Upregulation of neuronal NO synthase in mice with AT_1A receptor or angiotensinogen deletions indicates that angiotensin II exerts a suppressing effect on neuronal NO synthase expression.^31,32 Increased levels of NO may stimulate COX-2 and thereby indirectly enhance renin expression and release in a Gsα-dependent fashion.³³ This action would be magnified by the effect of NO to inhibit phosphodiesterase 3 and thereby to stabilize cAMP.^34,35 Finally, angiotensin II removal is usually associated with a decrease of MAP and reflex activation of the sympathetic nervous system.

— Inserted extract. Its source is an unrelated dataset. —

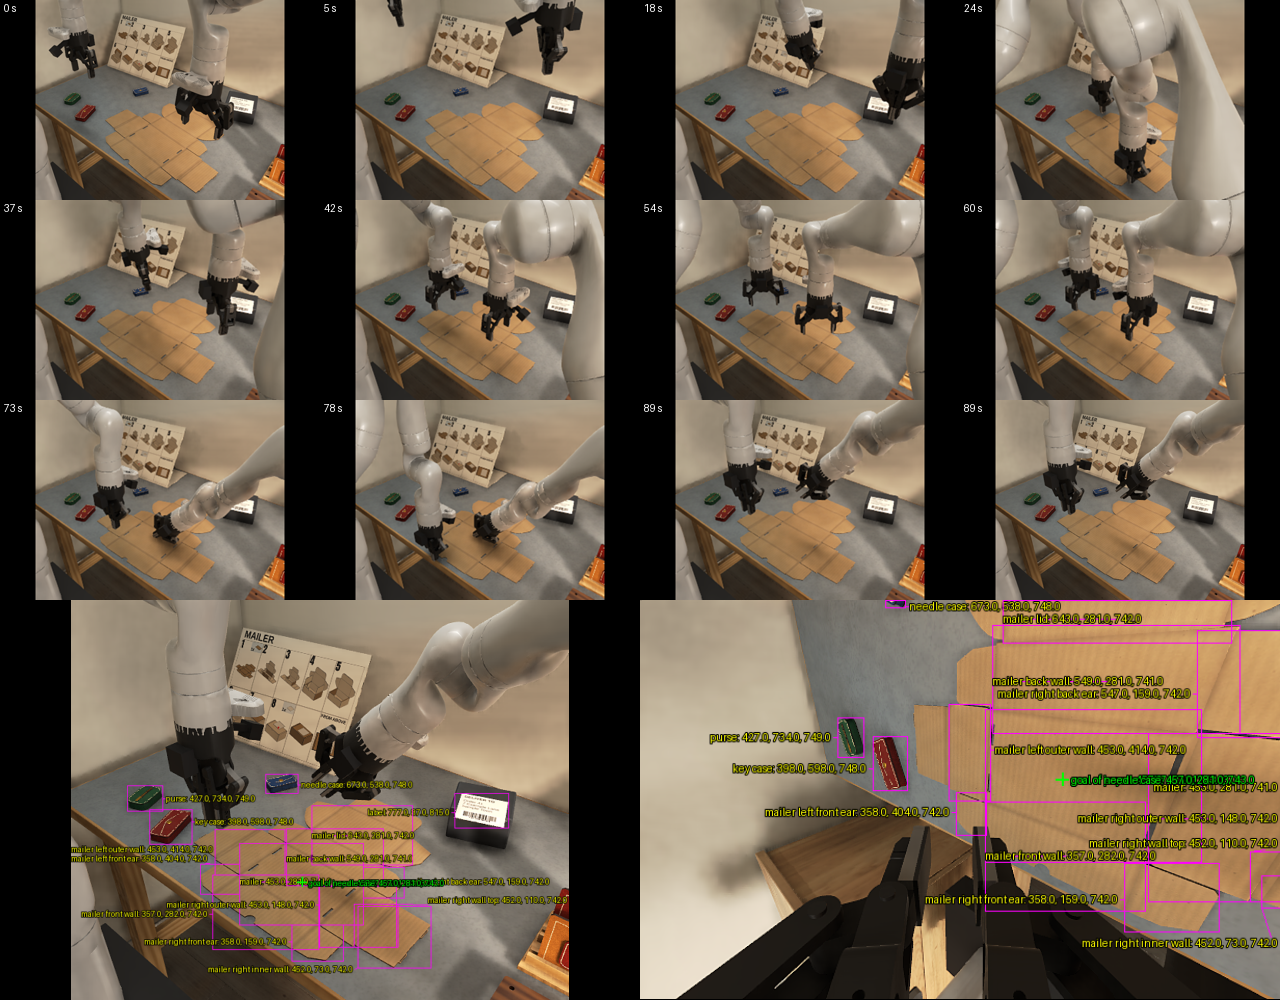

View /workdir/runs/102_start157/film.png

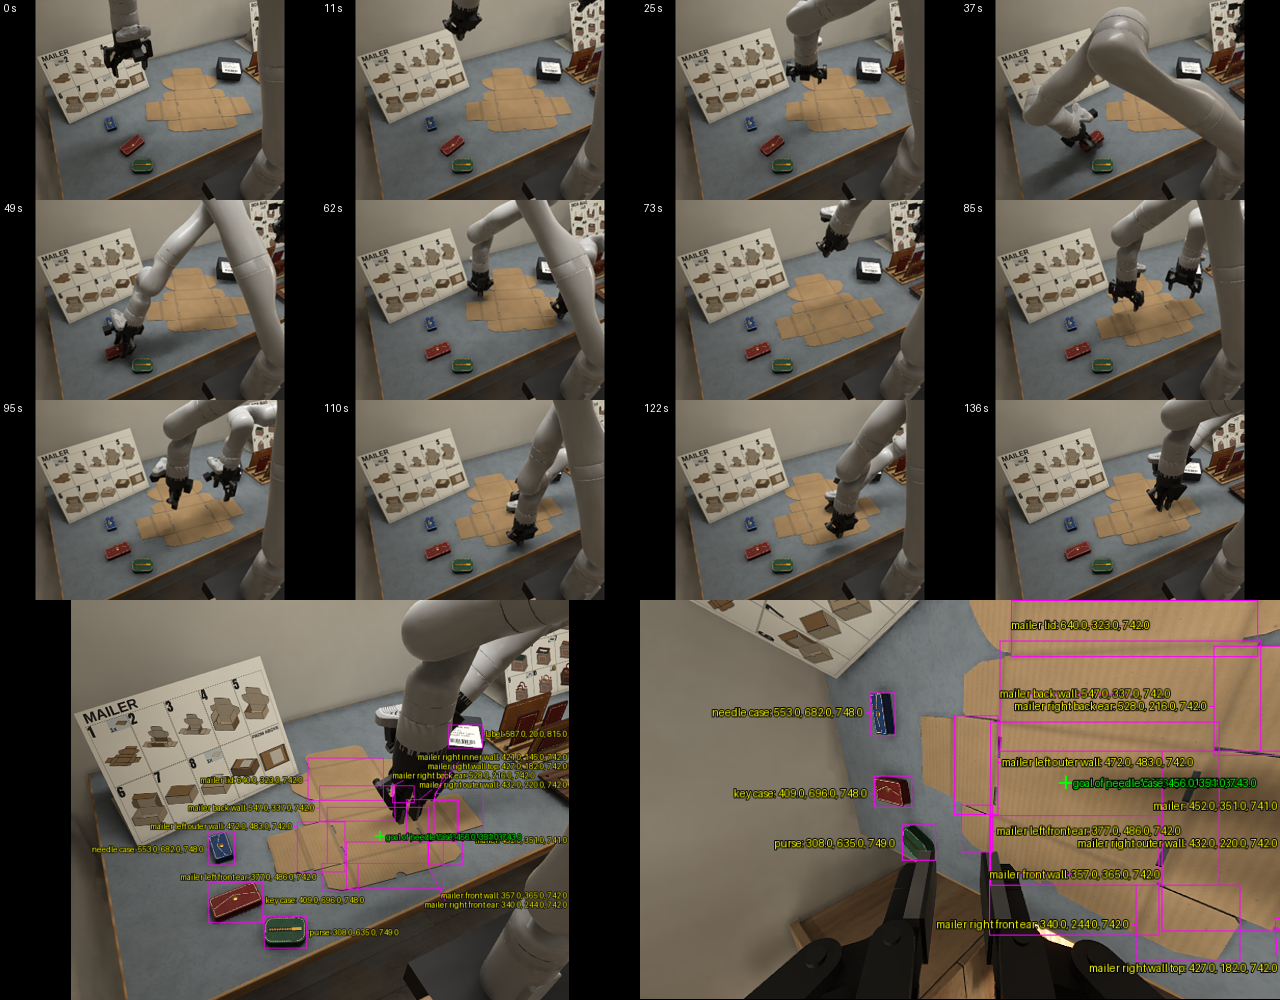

That the effect of both of these changes are mediated by ligands that signal through Gsα is supported by our previous finding that the effects of a BP reduction by hydralazine and of the β-adrenergic agonist isoproterenol on plasma renin are drastically curtailed in Gsα-deficient mice.¹³ The proposal that the stimulatory effect of ACEI and ARB on the renin system is the result of an activation of several pathways that all converge on cellular cAMP is fully supported by the observation that simultaneous inhibition of the prostaglandin, catecholamine, and NO inputs is necessary to mimic the effect of Gsα deletion.

The data presented here show that the stimulatory effects of inhibitors of angiotensin II generation and action on renin synthesis and release are largely obliterated in mice with JG cell-specific deletion of Gsα. Thus, ACEI and ARB appear to affect renin secretion indirectly through mechanisms that utilize ligands acting through a Gsα-dependent pathway. Catecholamines, prostaglandins, and NO seem to act in a concerted fashion as mediators of ACEI- and ARB-stimulated renin secretion.